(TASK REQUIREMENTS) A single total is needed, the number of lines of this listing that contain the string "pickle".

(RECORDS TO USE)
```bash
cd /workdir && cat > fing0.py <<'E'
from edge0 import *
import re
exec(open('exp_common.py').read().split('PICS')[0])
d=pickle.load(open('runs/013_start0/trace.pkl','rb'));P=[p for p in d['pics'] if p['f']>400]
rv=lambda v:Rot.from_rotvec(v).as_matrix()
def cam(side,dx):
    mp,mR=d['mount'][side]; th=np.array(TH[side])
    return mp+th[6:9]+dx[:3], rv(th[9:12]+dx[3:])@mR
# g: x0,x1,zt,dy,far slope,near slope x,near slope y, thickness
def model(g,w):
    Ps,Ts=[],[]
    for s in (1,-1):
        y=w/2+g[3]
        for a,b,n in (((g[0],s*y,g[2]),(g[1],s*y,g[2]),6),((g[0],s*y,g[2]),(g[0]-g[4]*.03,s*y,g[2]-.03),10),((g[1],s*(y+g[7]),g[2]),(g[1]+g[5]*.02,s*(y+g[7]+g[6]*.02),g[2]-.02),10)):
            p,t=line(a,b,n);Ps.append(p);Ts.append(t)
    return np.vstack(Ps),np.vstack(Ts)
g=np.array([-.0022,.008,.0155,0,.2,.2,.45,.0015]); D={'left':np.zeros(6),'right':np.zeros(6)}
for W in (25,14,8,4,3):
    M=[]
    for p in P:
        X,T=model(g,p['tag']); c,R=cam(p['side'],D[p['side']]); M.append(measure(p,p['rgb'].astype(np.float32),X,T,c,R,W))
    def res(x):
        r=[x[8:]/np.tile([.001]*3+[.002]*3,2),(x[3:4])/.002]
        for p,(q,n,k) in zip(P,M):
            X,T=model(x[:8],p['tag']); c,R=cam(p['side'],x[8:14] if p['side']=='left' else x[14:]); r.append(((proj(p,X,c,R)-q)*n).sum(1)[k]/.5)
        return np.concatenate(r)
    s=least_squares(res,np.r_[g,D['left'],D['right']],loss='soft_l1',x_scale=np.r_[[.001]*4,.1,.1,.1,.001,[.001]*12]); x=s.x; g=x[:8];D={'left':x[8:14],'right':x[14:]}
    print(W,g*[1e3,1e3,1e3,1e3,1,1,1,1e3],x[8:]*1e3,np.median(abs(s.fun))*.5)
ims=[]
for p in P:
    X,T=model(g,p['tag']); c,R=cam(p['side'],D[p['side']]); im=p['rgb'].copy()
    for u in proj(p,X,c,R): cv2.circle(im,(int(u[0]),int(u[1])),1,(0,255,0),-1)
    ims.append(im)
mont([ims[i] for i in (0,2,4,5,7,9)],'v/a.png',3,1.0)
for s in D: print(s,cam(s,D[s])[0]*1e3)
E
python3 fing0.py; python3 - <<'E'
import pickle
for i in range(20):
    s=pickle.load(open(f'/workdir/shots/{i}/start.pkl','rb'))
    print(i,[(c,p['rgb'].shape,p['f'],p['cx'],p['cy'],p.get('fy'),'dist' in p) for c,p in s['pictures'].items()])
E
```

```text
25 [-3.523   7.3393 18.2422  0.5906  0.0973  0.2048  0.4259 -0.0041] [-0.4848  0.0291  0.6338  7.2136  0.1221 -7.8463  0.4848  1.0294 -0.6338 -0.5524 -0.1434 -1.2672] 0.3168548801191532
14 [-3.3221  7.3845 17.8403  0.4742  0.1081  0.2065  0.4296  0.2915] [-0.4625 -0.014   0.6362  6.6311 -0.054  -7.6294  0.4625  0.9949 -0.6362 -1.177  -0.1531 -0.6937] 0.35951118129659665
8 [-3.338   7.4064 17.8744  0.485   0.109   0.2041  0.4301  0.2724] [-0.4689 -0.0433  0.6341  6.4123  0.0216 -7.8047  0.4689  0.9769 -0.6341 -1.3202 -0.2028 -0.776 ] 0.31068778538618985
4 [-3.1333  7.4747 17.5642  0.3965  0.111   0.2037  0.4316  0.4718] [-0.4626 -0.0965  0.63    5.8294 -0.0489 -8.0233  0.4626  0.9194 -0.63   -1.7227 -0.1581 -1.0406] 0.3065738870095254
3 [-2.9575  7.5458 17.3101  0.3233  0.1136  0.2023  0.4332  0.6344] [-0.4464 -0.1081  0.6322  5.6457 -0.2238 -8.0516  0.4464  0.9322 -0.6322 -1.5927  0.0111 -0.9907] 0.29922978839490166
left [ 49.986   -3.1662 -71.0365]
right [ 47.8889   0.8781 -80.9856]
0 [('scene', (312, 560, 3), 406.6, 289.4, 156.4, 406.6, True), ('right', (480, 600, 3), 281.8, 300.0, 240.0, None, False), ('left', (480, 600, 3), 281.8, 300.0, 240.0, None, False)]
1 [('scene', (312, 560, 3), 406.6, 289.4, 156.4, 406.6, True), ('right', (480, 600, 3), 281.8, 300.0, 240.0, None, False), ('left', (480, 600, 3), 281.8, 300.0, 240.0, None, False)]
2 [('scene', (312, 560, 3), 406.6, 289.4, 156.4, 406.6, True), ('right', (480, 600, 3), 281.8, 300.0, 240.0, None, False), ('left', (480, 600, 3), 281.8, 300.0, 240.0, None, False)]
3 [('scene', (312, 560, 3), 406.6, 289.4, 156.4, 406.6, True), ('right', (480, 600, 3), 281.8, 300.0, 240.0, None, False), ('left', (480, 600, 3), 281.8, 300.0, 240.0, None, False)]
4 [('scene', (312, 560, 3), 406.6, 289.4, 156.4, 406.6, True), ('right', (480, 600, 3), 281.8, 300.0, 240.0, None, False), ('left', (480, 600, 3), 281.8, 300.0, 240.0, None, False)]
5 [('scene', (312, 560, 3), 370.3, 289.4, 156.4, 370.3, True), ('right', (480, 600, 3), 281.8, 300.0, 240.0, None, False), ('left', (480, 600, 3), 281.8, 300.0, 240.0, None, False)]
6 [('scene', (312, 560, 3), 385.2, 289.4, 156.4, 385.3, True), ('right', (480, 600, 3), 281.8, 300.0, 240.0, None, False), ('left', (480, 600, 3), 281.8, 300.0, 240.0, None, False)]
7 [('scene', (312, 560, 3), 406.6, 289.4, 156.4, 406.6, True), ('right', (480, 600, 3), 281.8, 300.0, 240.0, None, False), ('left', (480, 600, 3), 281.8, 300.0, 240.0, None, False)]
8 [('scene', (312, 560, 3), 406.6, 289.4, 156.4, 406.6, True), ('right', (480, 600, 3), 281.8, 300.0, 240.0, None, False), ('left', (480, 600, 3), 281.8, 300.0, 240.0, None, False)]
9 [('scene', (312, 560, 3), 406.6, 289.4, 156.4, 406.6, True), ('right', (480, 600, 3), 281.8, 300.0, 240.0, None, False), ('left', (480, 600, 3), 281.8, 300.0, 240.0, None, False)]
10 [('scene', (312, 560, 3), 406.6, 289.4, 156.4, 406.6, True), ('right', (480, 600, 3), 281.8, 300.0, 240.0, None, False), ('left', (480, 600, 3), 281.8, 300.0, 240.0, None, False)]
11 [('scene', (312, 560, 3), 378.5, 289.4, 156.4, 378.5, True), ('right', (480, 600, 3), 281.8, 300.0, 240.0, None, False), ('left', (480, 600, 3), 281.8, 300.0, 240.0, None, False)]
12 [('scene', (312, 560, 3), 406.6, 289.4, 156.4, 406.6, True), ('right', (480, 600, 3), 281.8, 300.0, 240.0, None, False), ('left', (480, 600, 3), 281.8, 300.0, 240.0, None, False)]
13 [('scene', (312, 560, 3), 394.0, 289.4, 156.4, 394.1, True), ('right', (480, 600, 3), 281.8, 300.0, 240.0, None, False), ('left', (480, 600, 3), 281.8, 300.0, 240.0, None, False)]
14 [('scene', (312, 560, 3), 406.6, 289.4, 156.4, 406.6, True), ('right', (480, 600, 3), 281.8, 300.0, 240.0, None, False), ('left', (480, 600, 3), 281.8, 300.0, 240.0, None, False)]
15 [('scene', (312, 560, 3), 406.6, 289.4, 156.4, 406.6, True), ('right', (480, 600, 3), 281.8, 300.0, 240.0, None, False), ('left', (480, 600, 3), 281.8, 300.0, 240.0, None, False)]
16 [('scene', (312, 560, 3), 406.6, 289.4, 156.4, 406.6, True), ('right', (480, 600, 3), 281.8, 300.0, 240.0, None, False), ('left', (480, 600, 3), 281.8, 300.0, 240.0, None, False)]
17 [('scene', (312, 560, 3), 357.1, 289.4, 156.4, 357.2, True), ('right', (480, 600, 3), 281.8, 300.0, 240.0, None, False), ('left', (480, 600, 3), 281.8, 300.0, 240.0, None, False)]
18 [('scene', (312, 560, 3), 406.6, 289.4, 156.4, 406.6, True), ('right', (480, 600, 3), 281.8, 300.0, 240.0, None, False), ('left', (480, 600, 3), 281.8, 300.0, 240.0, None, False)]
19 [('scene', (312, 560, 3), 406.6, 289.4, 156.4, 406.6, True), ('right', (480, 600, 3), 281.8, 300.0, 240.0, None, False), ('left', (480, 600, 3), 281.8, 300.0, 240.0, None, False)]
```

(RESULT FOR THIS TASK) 3